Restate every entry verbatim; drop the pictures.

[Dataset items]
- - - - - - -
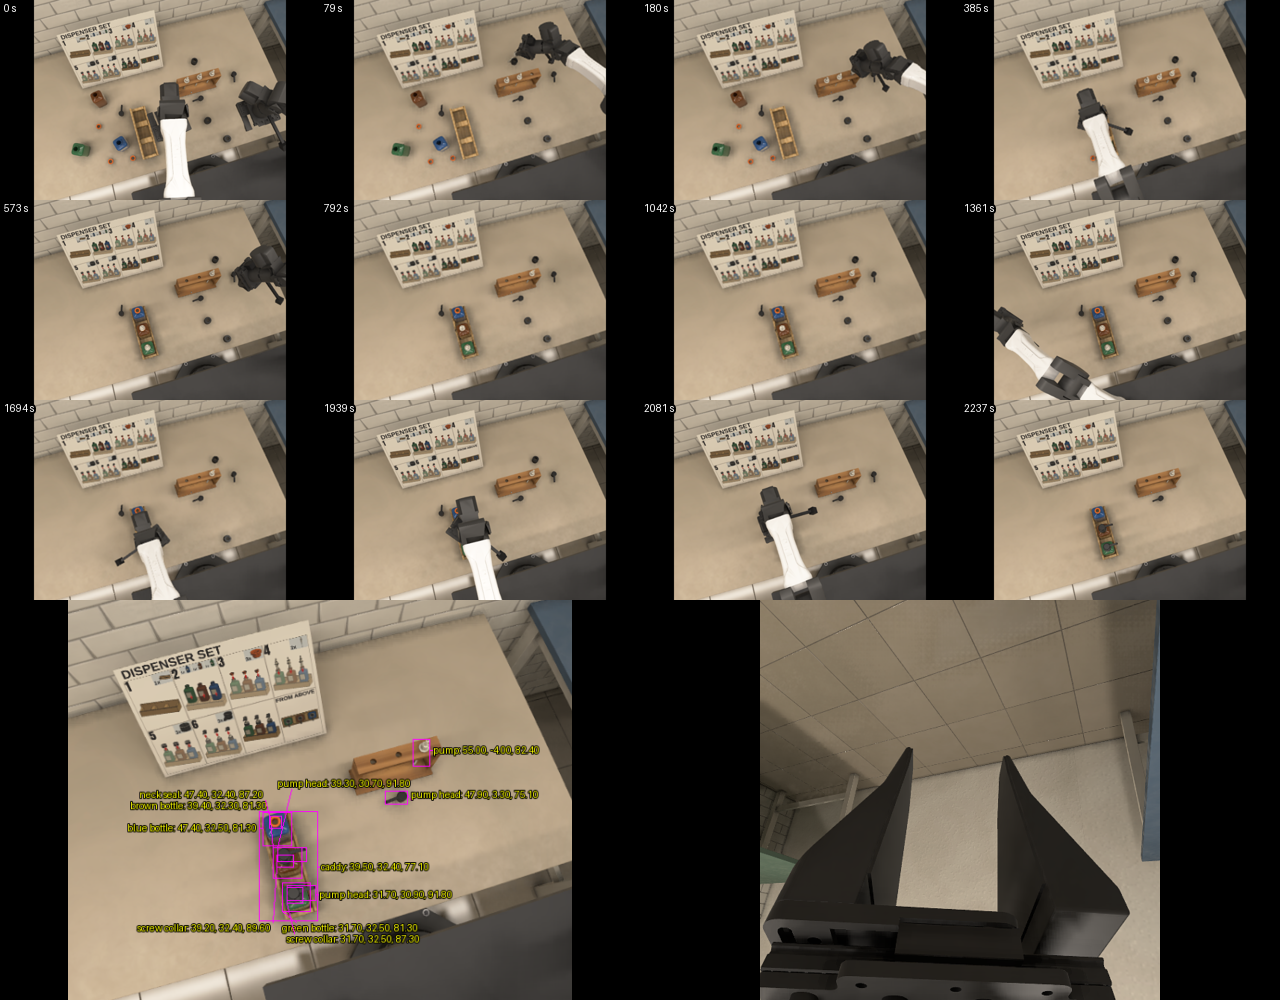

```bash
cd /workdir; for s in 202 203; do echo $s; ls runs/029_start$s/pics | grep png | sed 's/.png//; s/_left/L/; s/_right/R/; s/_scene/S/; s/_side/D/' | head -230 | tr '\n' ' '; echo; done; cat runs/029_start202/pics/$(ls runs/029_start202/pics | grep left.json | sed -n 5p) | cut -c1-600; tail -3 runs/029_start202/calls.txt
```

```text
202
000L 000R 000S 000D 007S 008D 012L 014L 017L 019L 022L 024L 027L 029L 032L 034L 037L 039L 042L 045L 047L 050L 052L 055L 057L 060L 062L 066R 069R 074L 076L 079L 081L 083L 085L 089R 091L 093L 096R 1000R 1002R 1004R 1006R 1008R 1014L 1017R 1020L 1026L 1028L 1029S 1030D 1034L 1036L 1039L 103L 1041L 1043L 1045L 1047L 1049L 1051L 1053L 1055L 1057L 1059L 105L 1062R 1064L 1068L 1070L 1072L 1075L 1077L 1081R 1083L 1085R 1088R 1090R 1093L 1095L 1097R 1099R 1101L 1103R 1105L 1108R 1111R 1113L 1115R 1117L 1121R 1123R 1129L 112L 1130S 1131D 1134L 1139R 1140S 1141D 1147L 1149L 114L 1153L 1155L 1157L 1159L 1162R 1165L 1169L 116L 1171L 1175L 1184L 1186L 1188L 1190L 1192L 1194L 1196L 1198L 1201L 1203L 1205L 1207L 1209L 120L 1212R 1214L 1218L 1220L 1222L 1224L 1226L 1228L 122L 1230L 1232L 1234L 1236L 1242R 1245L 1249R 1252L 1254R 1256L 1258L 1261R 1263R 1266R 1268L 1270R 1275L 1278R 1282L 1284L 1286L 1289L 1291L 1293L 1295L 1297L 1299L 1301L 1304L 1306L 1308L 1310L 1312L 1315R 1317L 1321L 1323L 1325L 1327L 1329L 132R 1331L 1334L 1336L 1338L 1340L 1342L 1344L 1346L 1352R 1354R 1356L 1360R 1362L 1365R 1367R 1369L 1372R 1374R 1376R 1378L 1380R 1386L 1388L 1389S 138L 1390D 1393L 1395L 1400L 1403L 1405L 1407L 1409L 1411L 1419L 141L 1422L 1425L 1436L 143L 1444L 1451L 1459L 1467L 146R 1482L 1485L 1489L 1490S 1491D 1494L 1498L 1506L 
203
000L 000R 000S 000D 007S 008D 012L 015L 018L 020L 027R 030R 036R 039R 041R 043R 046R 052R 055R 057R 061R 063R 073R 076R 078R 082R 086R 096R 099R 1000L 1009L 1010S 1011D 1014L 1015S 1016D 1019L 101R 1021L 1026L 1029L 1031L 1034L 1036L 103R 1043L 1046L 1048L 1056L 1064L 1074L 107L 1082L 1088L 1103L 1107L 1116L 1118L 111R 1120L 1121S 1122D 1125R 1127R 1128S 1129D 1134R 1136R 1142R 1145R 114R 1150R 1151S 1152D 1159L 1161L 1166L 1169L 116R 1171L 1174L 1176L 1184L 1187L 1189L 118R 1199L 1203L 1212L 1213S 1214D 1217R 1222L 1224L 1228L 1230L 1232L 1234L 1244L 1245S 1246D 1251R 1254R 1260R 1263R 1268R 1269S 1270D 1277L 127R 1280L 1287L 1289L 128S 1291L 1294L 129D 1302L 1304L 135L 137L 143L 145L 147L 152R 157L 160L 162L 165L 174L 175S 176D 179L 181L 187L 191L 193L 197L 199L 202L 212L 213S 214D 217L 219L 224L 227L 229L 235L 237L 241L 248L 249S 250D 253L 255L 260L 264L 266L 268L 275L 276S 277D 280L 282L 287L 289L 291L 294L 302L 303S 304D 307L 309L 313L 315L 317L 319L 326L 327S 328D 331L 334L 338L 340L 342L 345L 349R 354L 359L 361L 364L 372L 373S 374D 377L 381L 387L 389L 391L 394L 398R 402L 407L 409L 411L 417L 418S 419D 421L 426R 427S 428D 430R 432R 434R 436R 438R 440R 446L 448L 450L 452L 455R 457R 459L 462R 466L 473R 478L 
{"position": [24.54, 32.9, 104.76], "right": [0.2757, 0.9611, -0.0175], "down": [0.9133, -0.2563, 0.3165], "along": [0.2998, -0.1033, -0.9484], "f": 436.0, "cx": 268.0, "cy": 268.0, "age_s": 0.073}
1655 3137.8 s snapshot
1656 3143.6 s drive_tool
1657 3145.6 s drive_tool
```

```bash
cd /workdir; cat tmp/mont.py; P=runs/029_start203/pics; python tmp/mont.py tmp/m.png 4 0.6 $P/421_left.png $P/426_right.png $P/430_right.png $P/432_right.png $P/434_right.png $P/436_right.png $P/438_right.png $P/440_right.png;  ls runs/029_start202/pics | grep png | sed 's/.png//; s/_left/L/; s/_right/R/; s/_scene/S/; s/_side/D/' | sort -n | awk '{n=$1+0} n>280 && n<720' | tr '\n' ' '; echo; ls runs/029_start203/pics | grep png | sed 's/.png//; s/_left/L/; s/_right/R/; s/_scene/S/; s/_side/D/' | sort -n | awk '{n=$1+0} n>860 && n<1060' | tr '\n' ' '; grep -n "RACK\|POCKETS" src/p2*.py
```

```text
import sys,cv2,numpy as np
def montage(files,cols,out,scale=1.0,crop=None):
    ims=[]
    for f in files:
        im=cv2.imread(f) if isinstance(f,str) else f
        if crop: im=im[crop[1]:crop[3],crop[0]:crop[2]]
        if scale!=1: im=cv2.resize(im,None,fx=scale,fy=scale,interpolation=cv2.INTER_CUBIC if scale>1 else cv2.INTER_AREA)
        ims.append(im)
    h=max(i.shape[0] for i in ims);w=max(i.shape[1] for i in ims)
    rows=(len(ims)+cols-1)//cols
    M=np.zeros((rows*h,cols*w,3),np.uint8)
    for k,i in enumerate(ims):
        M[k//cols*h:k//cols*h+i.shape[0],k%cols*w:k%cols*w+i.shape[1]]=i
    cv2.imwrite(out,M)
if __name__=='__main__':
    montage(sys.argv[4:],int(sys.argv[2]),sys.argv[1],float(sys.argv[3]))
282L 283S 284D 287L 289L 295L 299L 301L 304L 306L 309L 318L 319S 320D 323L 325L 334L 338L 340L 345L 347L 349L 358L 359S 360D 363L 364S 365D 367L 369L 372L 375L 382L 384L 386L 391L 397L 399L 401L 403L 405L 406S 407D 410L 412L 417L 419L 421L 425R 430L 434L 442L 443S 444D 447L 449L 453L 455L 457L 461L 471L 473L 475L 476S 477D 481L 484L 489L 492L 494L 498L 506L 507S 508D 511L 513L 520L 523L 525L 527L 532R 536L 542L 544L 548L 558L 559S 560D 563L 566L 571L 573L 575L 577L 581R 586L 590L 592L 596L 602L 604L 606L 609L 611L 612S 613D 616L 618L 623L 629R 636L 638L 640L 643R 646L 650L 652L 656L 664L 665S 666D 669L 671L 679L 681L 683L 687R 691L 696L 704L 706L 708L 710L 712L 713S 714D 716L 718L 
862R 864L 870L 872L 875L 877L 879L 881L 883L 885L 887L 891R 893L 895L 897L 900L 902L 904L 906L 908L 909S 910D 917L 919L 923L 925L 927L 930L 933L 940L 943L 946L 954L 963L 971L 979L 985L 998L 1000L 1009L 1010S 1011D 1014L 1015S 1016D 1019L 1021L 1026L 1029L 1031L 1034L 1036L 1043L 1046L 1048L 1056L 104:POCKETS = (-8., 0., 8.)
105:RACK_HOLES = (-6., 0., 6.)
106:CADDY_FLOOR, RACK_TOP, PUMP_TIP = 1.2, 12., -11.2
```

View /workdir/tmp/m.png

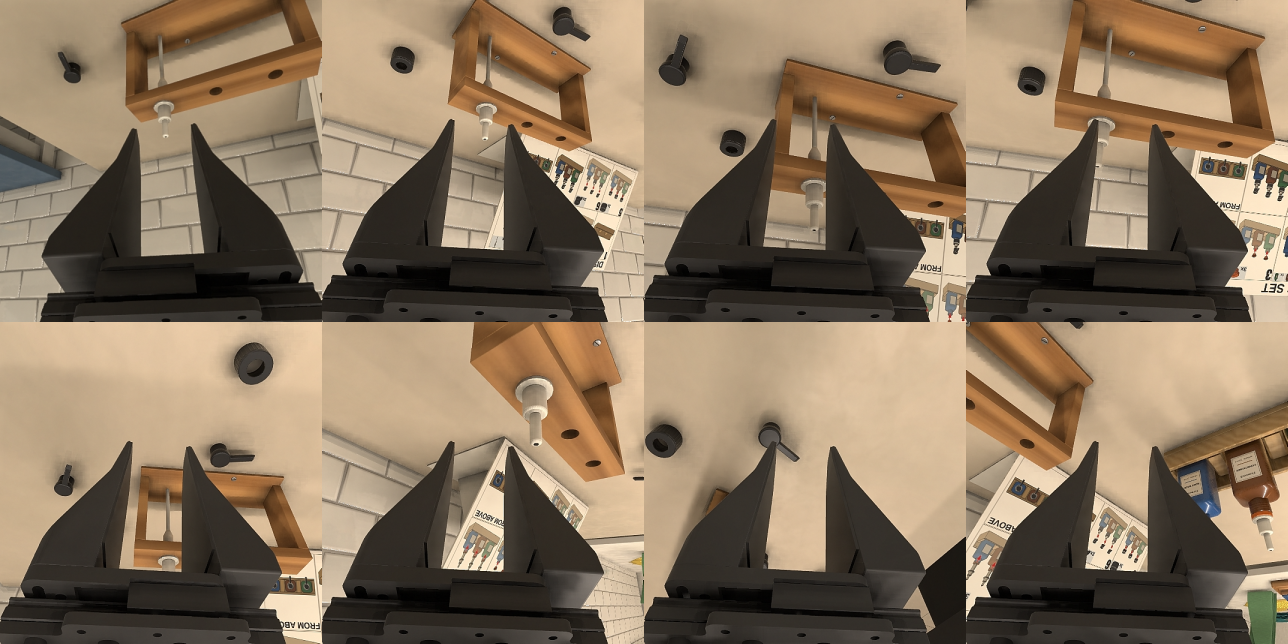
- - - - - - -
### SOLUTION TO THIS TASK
```bash
cd /workdir; for s in 202 203; do echo $s; ls runs/029_start$s/pics | grep png | sed 's/.png//; s/_left/L/; s/_right/R/; s/_scene/S/; s/_side/D/' | head -230 | tr '\n' ' '; echo; done; cat runs/029_start202/pics/$(ls runs/029_start202/pics | grep left.json | sed -n 5p) | cut -c1-600; tail -3 runs/029_start202/calls.txt
```

```text
202
000L 000R 000S 000D 007S 008D 012L 014L 017L 019L 022L 024L 027L 029L 032L 034L 037L 039L 042L 045L 047L 050L 052L 055L 057L 060L 062L 066R 069R 074L 076L 079L 081L 083L 085L 089R 091L 093L 096R 1000R 1002R 1004R 1006R 1008R 1014L 1017R 1020L 1026L 1028L 1029S 1030D 1034L 1036L 1039L 103L 1041L 1043L 1045L 1047L 1049L 1051L 1053L 1055L 1057L 1059L 105L 1062R 1064L 1068L 1070L 1072L 1075L 1077L 1081R 1083L 1085R 1088R 1090R 1093L 1095L 1097R 1099R 1101L 1103R 1105L 1108R 1111R 1113L 1115R 1117L 1121R 1123R 1129L 112L 1130S 1131D 1134L 1139R 1140S 1141D 1147L 1149L 114L 1153L 1155L 1157L 1159L 1162R 1165L 1169L 116L 1171L 1175L 1184L 1186L 1188L 1190L 1192L 1194L 1196L 1198L 1201L 1203L 1205L 1207L 1209L 120L 1212R 1214L 1218L 1220L 1222L 1224L 1226L 1228L 122L 1230L 1232L 1234L 1236L 1242R 1245L 1249R 1252L 1254R 1256L 1258L 1261R 1263R 1266R 1268L 1270R 1275L 1278R 1282L 1284L 1286L 1289L 1291L 1293L 1295L 1297L 1299L 1301L 1304L 1306L 1308L 1310L 1312L 1315R 1317L 1321L 1323L 1325L 1327L 1329L 132R 1331L 1334L 1336L 1338L 1340L 1342L 1344L 1346L 1352R 1354R 1356L 1360R 1362L 1365R 1367R 1369L 1372R 1374R 1376R 1378L 1380R 1386L 1388L 1389S 138L 1390D 1393L 1395L 1400L 1403L 1405L 1407L 1409L 1411L 1419L 141L 1422L 1425L 1436L 143L 1444L 1451L 1459L 1467L 146R 1482L 1485L 1489L 1490S 1491D 1494L 1498L 1506L 
203
000L 000R 000S 000D 007S 008D 012L 015L 018L 020L 027R 030R 036R 039R 041R 043R 046R 052R 055R 057R 061R 063R 073R 076R 078R 082R 086R 096R 099R 1000L 1009L 1010S 1011D 1014L 1015S 1016D 1019L 101R 1021L 1026L 1029L 1031L 1034L 1036L 103R 1043L 1046L 1048L 1056L 1064L 1074L 107L 1082L 1088L 1103L 1107L 1116L 1118L 111R 1120L 1121S 1122D 1125R 1127R 1128S 1129D 1134R 1136R 1142R 1145R 114R 1150R 1151S 1152D 1159L 1161L 1166L 1169L 116R 1171L 1174L 1176L 1184L 1187L 1189L 118R 1199L 1203L 1212L 1213S 1214D 1217R 1222L 1224L 1228L 1230L 1232L 1234L 1244L 1245S 1246D 1251R 1254R 1260R 1263R 1268R 1269S 1270D 1277L 127R 1280L 1287L 1289L 128S 1291L 1294L 129D 1302L 1304L 135L 137L 143L 145L 147L 152R 157L 160L 162L 165L 174L 175S 176D 179L 181L 187L 191L 193L 197L 199L 202L 212L 213S 214D 217L 219L 224L 227L 229L 235L 237L 241L 248L 249S 250D 253L 255L 260L 264L 266L 268L 275L 276S 277D 280L 282L 287L 289L 291L 294L 302L 303S 304D 307L 309L 313L 315L 317L 319L 326L 327S 328D 331L 334L 338L 340L 342L 345L 349R 354L 359L 361L 364L 372L 373S 374D 377L 381L 387L 389L 391L 394L 398R 402L 407L 409L 411L 417L 418S 419D 421L 426R 427S 428D 430R 432R 434R 436R 438R 440R 446L 448L 450L 452L 455R 457R 459L 462R 466L 473R 478L 
{"position": [24.54, 32.9, 104.76], "right": [0.2757, 0.9611, -0.0175], "down": [0.9133, -0.2563, 0.3165], "along": [0.2998, -0.1033, -0.9484], "f": 436.0, "cx": 268.0, "cy": 268.0, "age_s": 0.073}
1655 3137.8 s snapshot
1656 3143.6 s drive_tool
1657 3145.6 s drive_tool
```

```bash
cd /workdir; cat tmp/mont.py; P=runs/029_start203/pics; python tmp/mont.py tmp/m.png 4 0.6 $P/421_left.png $P/426_right.png $P/430_right.png $P/432_right.png $P/434_right.png $P/436_right.png $P/438_right.png $P/440_right.png;  ls runs/029_start202/pics | grep png | sed 's/.png//; s/_left/L/; s/_right/R/; s/_scene/S/; s/_side/D/' | sort -n | awk '{n=$1+0} n>280 && n<720' | tr '\n' ' '; echo; ls runs/029_start203/pics | grep png | sed 's/.png//; s/_left/L/; s/_right/R/; s/_scene/S/; s/_side/D/' | sort -n | awk '{n=$1+0} n>860 && n<1060' | tr '\n' ' '; grep -n "RACK\|POCKETS" src/p2*.py
```

```text
import sys,cv2,numpy as np
def montage(files,cols,out,scale=1.0,crop=None):
    ims=[]
    for f in files:
        im=cv2.imread(f) if isinstance(f,str) else f
        if crop: im=im[crop[1]:crop[3],crop[0]:crop[2]]
        if scale!=1: im=cv2.resize(im,None,fx=scale,fy=scale,interpolation=cv2.INTER_CUBIC if scale>1 else cv2.INTER_AREA)
        ims.append(im)
    h=max(i.shape[0] for i in ims);w=max(i.shape[1] for i in ims)
    rows=(len(ims)+cols-1)//cols
    M=np.zeros((rows*h,cols*w,3),np.uint8)
    for k,i in enumerate(ims):
        M[k//cols*h:k//cols*h+i.shape[0],k%cols*w:k%cols*w+i.shape[1]]=i
    cv2.imwrite(out,M)
if __name__=='__main__':
    montage(sys.argv[4:],int(sys.argv[2]),sys.argv[1],float(sys.argv[3]))
282L 283S 284D 287L 289L 295L 299L 301L 304L 306L 309L 318L 319S 320D 323L 325L 334L 338L 340L 345L 347L 349L 358L 359S 360D 363L 364S 365D 367L 369L 372L 375L 382L 384L 386L 391L 397L 399L 401L 403L 405L 406S 407D 410L 412L 417L 419L 421L 425R 430L 434L 442L 443S 444D 447L 449L 453L 455L 457L 461L 471L 473L 475L 476S 477D 481L 484L 489L 492L 494L 498L 506L 507S 508D 511L 513L 520L 523L 525L 527L 532R 536L 542L 544L 548L 558L 559S 560D 563L 566L 571L 573L 575L 577L 581R 586L 590L 592L 596L 602L 604L 606L 609L 611L 612S 613D 616L 618L 623L 629R 636L 638L 640L 643R 646L 650L 652L 656L 664L 665S 666D 669L 671L 679L 681L 683L 687R 691L 696L 704L 706L 708L 710L 712L 713S 714D 716L 718L 
862R 864L 870L 872L 875L 877L 879L 881L 883L 885L 887L 891R 893L 895L 897L 900L 902L 904L 906L 908L 909S 910D 917L 919L 923L 925L 927L 930L 933L 940L 943L 946L 954L 963L 971L 979L 985L 998L 1000L 1009L 1010S 1011D 1014L 1015S 1016D 1019L 1021L 1026L 1029L 1031L 1034L 1036L 1043L 1046L 1048L 1056L 104:POCKETS = (-8., 0., 8.)
105:RACK_HOLES = (-6., 0., 6.)
106:CADDY_FLOOR, RACK_TOP, PUMP_TIP = 1.2, 12., -11.2
```

View /workdir/tmp/m.png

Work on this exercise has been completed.